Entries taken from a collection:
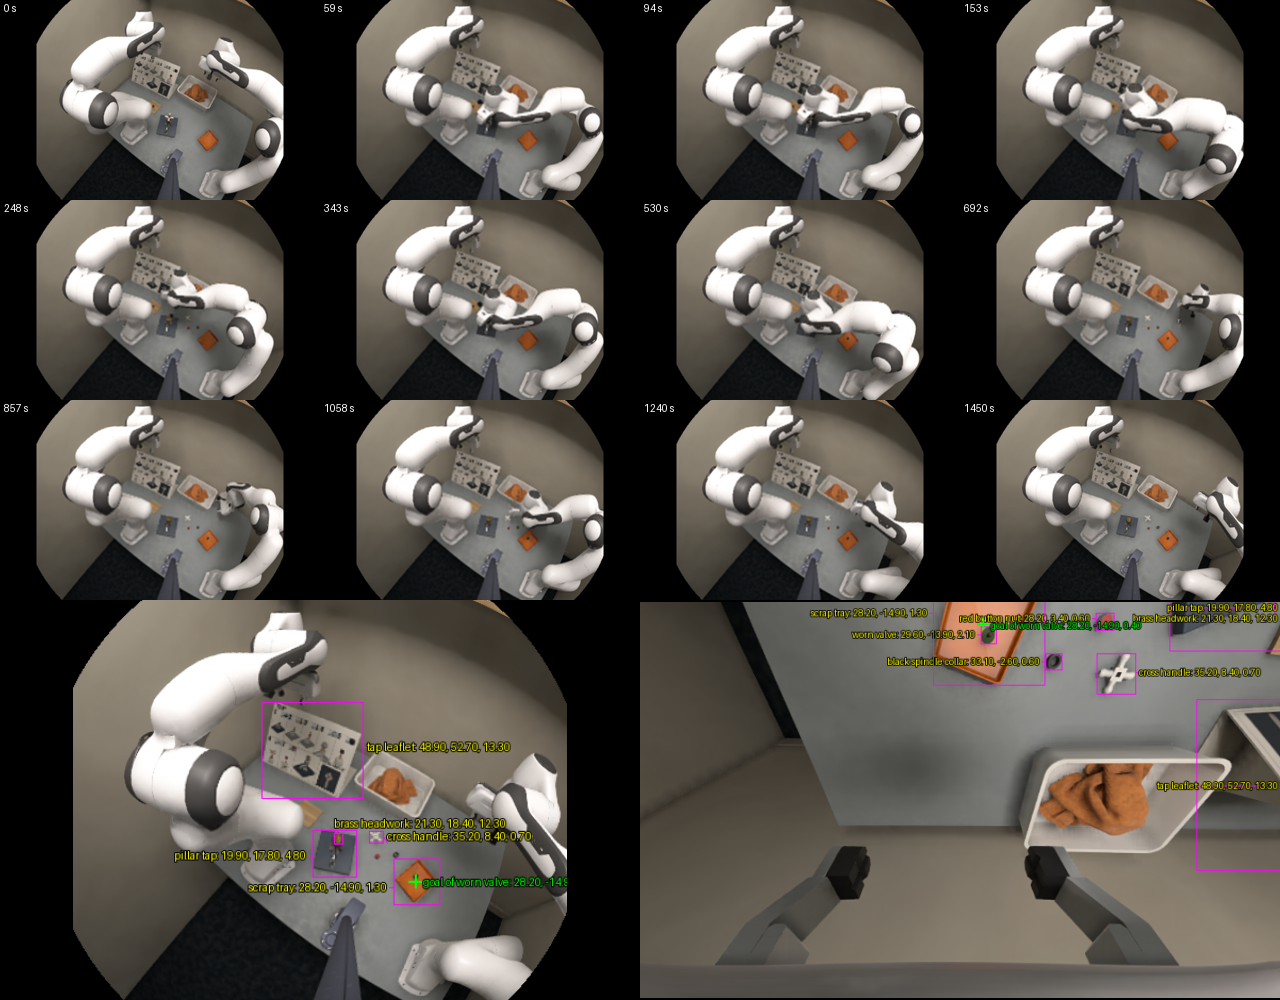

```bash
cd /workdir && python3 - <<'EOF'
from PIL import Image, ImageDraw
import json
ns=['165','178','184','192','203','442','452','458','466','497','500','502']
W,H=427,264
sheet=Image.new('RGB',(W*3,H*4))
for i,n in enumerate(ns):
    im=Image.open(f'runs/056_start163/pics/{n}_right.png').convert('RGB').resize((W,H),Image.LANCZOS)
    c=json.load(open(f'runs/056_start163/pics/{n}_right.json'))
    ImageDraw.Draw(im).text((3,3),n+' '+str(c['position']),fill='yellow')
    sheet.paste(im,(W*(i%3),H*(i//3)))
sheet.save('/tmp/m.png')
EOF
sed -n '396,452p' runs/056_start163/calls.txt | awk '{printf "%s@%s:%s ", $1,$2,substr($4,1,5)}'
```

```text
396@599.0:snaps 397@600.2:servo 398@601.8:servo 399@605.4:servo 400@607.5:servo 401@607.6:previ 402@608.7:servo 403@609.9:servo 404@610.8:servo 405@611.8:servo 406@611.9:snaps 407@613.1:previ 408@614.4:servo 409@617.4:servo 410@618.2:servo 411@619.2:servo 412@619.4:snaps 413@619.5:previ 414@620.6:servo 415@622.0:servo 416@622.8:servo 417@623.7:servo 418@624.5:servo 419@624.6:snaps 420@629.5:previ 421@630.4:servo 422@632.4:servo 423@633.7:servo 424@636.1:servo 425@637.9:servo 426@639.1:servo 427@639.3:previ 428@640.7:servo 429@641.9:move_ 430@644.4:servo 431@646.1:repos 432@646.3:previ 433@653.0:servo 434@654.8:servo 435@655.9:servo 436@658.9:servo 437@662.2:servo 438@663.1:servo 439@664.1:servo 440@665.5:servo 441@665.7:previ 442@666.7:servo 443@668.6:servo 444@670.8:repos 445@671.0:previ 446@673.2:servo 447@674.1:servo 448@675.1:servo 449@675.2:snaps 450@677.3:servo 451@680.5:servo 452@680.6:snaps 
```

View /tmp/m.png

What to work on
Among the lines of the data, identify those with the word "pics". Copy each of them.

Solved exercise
    im=Image.open(f'runs/056_start163/pics/{n}_right.png').convert('RGB').resize((W,H),Image.LANCZOS)
    c=json.load(open(f'runs/056_start163/pics/{n}_right.json'))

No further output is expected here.